Say, $A = \begin{pmatrix} a_1\\ a_2\\ ...\\ a_n \end{pmatrix}$ and $B = \begin{pmatrix} b_1 & b_2 &... & b_n \end{pmatrix}$
where, $a_i, b_i \in \mathbb{R} $ for $1 \leq i \leq n$ and all $a_i,b_i$ should not be zero because these are non-zero matrices.
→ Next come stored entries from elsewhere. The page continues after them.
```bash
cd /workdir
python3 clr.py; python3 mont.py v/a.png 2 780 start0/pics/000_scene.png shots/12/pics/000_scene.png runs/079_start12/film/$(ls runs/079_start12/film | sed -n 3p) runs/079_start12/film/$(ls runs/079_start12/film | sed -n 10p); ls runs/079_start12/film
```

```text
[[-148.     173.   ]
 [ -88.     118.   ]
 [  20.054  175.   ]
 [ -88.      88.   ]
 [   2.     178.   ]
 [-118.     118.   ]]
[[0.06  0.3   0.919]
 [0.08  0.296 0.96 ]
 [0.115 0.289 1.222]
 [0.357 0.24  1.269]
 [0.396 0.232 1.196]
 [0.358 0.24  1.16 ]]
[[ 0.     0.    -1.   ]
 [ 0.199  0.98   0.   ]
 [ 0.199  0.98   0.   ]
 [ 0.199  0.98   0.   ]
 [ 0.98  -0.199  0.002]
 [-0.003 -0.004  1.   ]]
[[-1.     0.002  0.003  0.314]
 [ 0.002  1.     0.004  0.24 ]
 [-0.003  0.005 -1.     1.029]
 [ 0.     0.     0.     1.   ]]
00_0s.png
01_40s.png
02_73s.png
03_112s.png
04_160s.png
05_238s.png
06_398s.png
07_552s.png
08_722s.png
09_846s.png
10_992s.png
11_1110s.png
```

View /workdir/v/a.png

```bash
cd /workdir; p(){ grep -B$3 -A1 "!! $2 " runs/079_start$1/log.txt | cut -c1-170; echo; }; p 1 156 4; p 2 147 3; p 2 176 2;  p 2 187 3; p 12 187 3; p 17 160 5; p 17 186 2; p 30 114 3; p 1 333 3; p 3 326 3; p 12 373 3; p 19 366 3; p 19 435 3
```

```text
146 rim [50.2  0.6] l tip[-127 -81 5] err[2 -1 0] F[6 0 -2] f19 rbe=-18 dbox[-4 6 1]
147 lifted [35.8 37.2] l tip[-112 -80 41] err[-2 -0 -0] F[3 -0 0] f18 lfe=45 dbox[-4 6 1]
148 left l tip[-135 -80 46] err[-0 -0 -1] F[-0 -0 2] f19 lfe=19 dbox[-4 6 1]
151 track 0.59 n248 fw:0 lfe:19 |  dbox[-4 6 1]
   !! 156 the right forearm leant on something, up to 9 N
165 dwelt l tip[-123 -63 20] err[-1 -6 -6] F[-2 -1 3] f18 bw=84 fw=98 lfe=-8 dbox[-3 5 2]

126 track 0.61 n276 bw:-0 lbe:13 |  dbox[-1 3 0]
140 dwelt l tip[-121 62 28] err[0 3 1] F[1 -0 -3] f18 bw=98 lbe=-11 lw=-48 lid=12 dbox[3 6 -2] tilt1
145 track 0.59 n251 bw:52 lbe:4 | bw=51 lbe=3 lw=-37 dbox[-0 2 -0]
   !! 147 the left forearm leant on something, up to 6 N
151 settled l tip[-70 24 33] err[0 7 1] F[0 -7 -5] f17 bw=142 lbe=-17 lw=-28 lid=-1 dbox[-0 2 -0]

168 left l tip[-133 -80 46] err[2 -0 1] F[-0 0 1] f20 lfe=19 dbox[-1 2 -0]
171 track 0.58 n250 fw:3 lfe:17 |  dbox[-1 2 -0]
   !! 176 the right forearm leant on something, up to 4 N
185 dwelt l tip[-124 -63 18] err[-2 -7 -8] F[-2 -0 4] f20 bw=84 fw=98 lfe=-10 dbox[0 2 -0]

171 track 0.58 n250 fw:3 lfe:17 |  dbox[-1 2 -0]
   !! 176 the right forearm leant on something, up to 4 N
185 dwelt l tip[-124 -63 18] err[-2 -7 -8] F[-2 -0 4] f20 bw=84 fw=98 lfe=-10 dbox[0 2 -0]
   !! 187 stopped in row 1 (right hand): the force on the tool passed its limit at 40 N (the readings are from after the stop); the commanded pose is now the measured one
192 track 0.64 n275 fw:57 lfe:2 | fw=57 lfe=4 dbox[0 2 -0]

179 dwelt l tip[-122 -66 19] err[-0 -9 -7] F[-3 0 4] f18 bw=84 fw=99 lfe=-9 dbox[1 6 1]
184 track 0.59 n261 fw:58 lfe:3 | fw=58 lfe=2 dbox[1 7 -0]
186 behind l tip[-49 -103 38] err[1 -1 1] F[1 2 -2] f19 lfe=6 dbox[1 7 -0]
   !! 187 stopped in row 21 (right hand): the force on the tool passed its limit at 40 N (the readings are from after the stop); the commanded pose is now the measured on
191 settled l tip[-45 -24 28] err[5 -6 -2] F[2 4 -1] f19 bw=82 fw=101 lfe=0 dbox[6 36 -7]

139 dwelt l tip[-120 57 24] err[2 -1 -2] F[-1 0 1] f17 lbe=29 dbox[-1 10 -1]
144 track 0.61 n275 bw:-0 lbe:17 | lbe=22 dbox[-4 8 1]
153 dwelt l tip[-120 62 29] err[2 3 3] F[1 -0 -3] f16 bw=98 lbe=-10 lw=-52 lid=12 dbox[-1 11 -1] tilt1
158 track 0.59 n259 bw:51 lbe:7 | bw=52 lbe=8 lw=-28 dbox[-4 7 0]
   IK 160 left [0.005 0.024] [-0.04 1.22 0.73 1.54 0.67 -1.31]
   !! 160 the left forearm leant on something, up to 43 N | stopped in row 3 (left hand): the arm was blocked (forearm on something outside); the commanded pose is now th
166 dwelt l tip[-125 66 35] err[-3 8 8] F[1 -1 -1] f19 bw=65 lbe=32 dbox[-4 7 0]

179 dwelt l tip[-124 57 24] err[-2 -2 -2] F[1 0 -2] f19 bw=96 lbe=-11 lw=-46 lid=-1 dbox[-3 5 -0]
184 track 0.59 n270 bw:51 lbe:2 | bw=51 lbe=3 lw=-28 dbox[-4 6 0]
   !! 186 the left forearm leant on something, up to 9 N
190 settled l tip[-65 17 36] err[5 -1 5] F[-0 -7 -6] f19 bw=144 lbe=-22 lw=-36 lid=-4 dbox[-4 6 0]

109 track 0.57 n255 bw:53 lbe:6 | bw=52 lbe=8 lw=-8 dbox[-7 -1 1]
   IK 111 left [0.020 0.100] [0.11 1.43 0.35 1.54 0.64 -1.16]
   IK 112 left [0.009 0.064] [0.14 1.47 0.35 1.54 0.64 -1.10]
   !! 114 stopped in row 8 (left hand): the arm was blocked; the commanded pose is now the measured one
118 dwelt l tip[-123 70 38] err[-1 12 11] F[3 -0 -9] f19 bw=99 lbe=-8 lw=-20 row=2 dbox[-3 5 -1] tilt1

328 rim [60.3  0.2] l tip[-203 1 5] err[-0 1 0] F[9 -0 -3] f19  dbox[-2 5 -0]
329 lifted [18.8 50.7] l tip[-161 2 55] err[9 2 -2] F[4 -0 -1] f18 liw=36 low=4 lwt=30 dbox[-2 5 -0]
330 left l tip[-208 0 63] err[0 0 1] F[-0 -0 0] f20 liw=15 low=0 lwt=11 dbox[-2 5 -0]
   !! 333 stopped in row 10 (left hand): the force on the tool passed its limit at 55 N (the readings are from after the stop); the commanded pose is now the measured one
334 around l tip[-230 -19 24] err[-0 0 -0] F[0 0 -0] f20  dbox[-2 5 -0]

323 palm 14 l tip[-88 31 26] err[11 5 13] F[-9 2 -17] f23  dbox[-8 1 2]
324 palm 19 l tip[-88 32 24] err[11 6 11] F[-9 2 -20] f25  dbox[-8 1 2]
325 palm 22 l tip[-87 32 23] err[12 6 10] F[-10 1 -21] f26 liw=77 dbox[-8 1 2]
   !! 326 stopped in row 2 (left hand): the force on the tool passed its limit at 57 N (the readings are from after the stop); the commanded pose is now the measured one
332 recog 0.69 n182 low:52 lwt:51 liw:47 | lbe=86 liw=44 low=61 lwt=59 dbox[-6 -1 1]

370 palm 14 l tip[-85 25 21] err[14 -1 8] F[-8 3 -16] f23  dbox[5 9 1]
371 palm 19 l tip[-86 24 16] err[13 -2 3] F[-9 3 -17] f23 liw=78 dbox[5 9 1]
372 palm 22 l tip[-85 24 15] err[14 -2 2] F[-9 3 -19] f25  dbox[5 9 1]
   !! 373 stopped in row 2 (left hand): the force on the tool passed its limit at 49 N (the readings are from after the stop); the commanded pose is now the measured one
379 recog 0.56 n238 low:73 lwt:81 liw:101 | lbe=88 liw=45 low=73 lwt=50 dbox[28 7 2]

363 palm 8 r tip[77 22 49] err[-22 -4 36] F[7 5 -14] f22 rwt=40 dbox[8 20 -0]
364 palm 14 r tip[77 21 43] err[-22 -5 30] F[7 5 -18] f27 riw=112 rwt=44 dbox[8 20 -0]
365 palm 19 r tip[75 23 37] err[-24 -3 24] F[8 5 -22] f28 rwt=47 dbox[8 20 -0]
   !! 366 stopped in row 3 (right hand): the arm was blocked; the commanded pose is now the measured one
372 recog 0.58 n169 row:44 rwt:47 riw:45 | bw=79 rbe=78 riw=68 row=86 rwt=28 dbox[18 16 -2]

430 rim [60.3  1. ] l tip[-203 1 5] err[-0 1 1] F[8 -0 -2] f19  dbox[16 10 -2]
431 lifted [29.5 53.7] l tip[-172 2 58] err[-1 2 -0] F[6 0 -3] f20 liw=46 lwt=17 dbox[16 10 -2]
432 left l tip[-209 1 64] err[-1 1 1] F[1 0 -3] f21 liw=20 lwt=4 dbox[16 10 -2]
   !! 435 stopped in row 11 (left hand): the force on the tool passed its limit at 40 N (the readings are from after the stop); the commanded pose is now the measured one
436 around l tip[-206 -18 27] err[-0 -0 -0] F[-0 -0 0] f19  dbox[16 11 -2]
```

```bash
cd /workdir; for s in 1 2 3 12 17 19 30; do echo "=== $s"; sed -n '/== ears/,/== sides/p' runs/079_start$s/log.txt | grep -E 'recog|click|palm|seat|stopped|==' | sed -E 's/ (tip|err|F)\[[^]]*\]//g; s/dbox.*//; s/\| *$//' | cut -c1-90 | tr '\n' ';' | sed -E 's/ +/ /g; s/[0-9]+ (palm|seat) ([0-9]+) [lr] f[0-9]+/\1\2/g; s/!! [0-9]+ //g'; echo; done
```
Now,
$AB = \begin{pmatrix} a_1b_1 & a_1b_2 & ... & a_1b_n \\ a_2b_1 & a_2b_2 & ... &a_2b_n \\ ... & ... & ... & ... \\ a_nb_1 & a_nb_2 & ... &a_nb_n \end{pmatrix}$
Now, you can write each column here as:
$b_1\begin{pmatrix} a_1\\ a_2\\ ...\\ a_n \end{pmatrix}, b_2\begin{pmatrix} a_1\\ a_2\\ ...\\ a_n \end{pmatrix},…,b_n\begin{pmatrix} a_1\\ a_2\\ ...\\ a_n \end{pmatrix}$
So, here, all the columns are multiple of $\begin{pmatrix} a_1\\ a_2\\ ...\\ a_n \end{pmatrix}$
So, maximum number of linearly independent vectors in column space $\mathbb{R}^n$ is $1.$
Similarly, you can see all the rows are multiples of $\begin{pmatrix} b_1 & b_2 &... & b_n \end{pmatrix}.$
So, maximum number of linearly independent vectors in row space $\mathbb{R}^n$ is $1.$
Hence, rank(AB)=1.
Another way might be using $rank(AB) \leq \min(rank(A),rank(B)).$
As all $a_i,$ or $b_i$ can not be zero so you can't get rank 0 here.